The instructor popped up from his seated position, turned on the music and moved us directly into Boat Pose, a pose that works on the abs and is usually found halfway through the class. After more ab work, we moved into an early Crow, balancing on our hands with our knees tucked as high above the backs of our arms as possible.

And then we started to flow, and he even threw in a few handstands between warrior poses. He danced to the music and bounced around the room, adjusting us here and there and singing along, too, as his energy lifted us again before landing the room in the quiet of Warrior Two.

And there we held the pose.

With the others, I settled again into stillness, but this time with much more effort as he implored us to take the pose even deeper. He ran through a checklist, asking us to see every part of our bodies as he outlined the view of our arms, our legs, our bellies, our muscles and more.

I even want you to see the back of your knee, he said. I want you to see your blind spots.

There is something about expending lots of energy while being still. Somehow, everything seems to make sense in the stillness, like understanding the words to a chant with no knowledge of the language.

And it’s in this way that I saw myself as instructed, and I at once remembered an astrologer telling me the stars were such that I should walk the King’s Highway. When I asked for an explanation, I was told that I was not to sit on the side, that I was meant to be seen.

My muscles were working hard, and I felt so alert that it seemed as if I could see out of every pore. And I was so still that I found myself strong enough to look at my blind spots and to understand that it’s okay to be seen.
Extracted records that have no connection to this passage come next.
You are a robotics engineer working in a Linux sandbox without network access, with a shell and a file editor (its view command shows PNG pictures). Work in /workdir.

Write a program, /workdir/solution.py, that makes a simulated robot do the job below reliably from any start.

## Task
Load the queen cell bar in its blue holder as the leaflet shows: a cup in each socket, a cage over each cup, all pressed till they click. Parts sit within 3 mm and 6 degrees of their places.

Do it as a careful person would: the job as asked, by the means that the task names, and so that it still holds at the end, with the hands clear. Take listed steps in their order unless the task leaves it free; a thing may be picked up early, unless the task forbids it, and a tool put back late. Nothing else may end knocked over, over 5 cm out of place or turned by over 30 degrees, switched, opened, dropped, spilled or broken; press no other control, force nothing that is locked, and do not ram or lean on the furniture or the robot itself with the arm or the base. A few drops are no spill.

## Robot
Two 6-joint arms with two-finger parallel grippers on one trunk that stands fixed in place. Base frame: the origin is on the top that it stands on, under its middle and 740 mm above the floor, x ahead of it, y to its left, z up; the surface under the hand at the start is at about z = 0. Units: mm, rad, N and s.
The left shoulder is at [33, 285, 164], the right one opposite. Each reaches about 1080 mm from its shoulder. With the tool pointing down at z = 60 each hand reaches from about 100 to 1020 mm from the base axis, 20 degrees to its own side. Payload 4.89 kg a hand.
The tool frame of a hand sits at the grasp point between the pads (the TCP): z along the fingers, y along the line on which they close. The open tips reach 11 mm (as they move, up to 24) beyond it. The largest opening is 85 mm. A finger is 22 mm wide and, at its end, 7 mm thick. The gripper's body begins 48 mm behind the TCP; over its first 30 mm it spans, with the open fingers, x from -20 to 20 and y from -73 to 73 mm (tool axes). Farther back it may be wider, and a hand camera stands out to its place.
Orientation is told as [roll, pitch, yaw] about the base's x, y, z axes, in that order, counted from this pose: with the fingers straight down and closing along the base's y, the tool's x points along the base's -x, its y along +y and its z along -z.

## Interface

I even pictured the back of my knee.

We held the pose still longer, and the energy was as high as we had been in our handstands earlier in the practice. 

I want you to do this pose as if it’s the last yoga pose you’ll ever do, he said.

This brought some giggles to the room, but he held his ground in much the same way as we held the pose.

Seriously, he said, countering with his smile. This could be the last time you’ll ever do yoga. There is no tomorrow.

And so there I was, standing still in what turned out to be the Just Now, where nothing is hidden if you are brave enough to look. It was a liberating place to be, among my fellow warriors with no tomorrow, doing all that mattered in the moment, and seeing all of myself from the inside out.

We broke the pose and flowed once more, the music never having stopped, and the instructor continuing his beat around the room, singing and dancing and asking us to see ourselves, and somehow getting us to do just that by sending us from stillness to flow and stillness to flow.

Soon after, we moved into reverse side angle. I stepped one foot in front of the other and twisted to my left, placing my right hand to the mat and reaching the other to the ceiling. And as I turned my torso to the side, my eyes passed the window, and I saw a single star, like an eye in the sky blinking back at me.

I gazed at the star, and it stared back, both of us seeing the other in the clarity of the stillness that was the Just Now.

But before I knew it, the flow was upon us again, and I averted my eyes, flowing all the way to the end of the class, until the room finally settled into its sweat and its breath and another poem and another chant.

And I lay there in stillness against the rhythm of the words, and I felt free in the bravery of being bare enough to be seen by even me.

And so when I left the class, I thanked the instructor and, although I know he knows there’s no tomorrow, I asked him to please come back again as if there was.